Yunus’ success led to increasing awareness and interest from Non-Government-Organizations (NGOs), but also governmental departments in developed and third world countries recognized its economic and social impact. Many experts for development aid have agreed that replicating the Grameen Bank model has significant potential to enhance a country’s situation and to direct development funds into more efficient paths.

The Grameen model became a global “export hit” and was awarded with the Nobel Peace Prize in 2006 for its economic and social impact from the bottom up. 6 Since that time, replications of this microlending concept have been established everywhere in the world. Other developing countries that have adopted Yunus’ approach received financial support either through the Grameen Trust or through national and international grants. 7 Within the last few years, microfinance has also become popular in Western Europe. In order to close the financing gap of entrepreneurs and microenterprises in these countries, many microcredit programs have been established. However their approach of microlending differs from the current Grameen Bank model.

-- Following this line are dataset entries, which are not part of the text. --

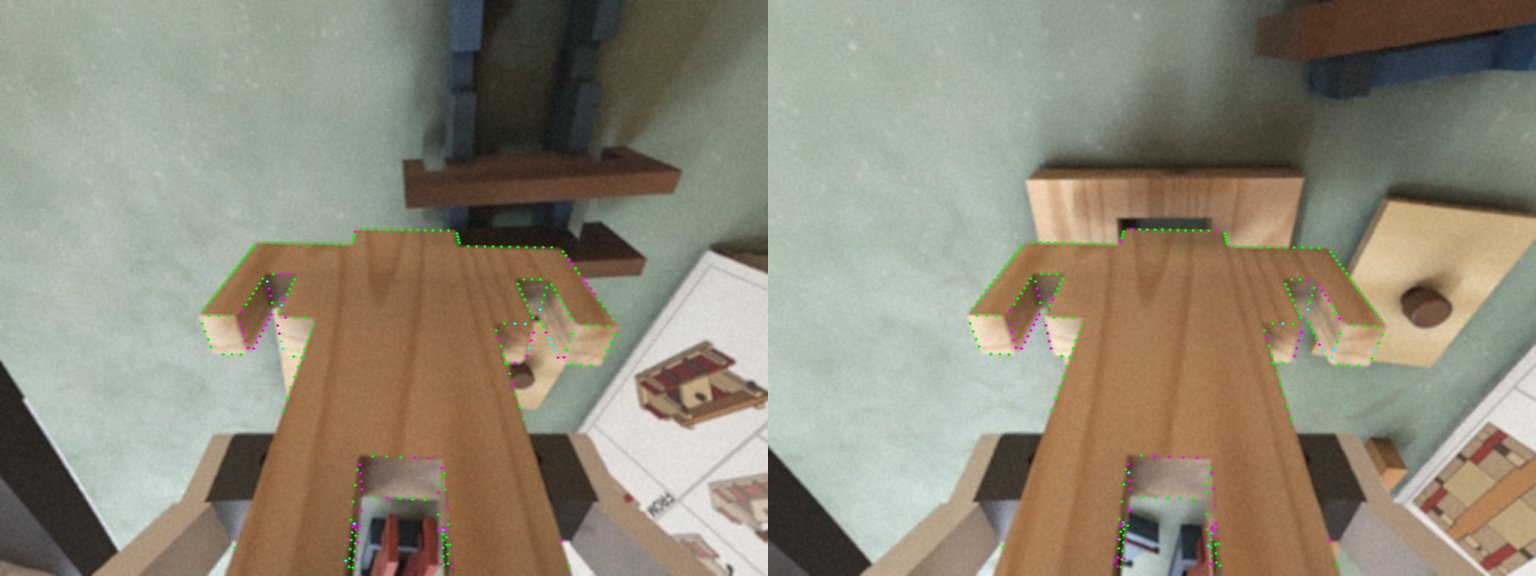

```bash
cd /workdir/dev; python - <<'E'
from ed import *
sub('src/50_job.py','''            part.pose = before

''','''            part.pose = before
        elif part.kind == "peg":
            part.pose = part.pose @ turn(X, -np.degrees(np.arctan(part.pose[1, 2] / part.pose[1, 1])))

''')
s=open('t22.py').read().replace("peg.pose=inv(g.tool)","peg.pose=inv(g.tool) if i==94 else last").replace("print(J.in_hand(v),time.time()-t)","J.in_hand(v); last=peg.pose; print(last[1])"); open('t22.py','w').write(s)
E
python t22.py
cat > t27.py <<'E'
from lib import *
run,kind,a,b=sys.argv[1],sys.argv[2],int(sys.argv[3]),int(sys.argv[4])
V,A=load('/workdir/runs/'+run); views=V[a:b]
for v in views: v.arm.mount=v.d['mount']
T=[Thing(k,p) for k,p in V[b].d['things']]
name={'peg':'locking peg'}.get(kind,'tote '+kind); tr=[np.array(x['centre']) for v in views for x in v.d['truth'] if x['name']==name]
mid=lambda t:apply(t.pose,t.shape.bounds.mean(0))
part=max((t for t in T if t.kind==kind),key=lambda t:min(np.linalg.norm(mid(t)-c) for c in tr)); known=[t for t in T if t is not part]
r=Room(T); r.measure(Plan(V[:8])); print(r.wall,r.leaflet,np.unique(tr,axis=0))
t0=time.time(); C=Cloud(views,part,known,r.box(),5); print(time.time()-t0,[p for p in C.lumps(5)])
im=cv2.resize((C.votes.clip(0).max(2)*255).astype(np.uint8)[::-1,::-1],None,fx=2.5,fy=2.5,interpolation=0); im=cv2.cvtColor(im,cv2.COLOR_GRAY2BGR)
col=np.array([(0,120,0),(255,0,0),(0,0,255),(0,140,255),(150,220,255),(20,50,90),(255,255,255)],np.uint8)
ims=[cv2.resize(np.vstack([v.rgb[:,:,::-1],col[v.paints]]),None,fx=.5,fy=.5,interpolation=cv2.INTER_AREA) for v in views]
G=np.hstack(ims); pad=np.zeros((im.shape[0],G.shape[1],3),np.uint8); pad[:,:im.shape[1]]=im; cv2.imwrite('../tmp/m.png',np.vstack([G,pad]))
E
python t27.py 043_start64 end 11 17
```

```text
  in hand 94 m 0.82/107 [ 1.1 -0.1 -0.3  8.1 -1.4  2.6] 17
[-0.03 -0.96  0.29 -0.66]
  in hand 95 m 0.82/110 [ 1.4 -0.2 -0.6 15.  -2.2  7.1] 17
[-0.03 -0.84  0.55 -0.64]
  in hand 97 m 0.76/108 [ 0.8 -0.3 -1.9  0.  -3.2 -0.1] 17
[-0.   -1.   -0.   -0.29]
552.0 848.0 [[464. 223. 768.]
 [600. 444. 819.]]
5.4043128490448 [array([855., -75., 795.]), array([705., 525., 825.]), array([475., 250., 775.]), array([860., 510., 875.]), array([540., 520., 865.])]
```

1.1 Relevance of the Topic

Microfinance is currently a very prominent

topic in the area of development aid and a variety of concepts and guidelines have been developed in the nineties. Its origin dates back several decades to when measures of development politics have been based mainly on modernization and industrialization in order to slow the North-South divide. However these policies did not really solve the conflict 8 but rather fueled it. The Worldwatch Institute argues that the divide between poor and rich countries has increased since 1950 because the rich have simply become richer. However since 1980 poor people in developing countries have been faced with increasing poverty. 9 Due to the failure of governmental development policies, people have been looking elsewhere for a change from the common practices. In search of a solution, experts moved away from huge governmental development ventures and rather focused on small projects that are carried out by the private business sector. They can be aggregated under a broad range of small productive business entities.

6 See Gangemi, J. (2006), p. 1.

7 See Yunus, M. (2003).

8 See Nuscheler, F. (1996), p. 100.

9 See Nohlen, D./Nuscheler, F. (1993), p. 158.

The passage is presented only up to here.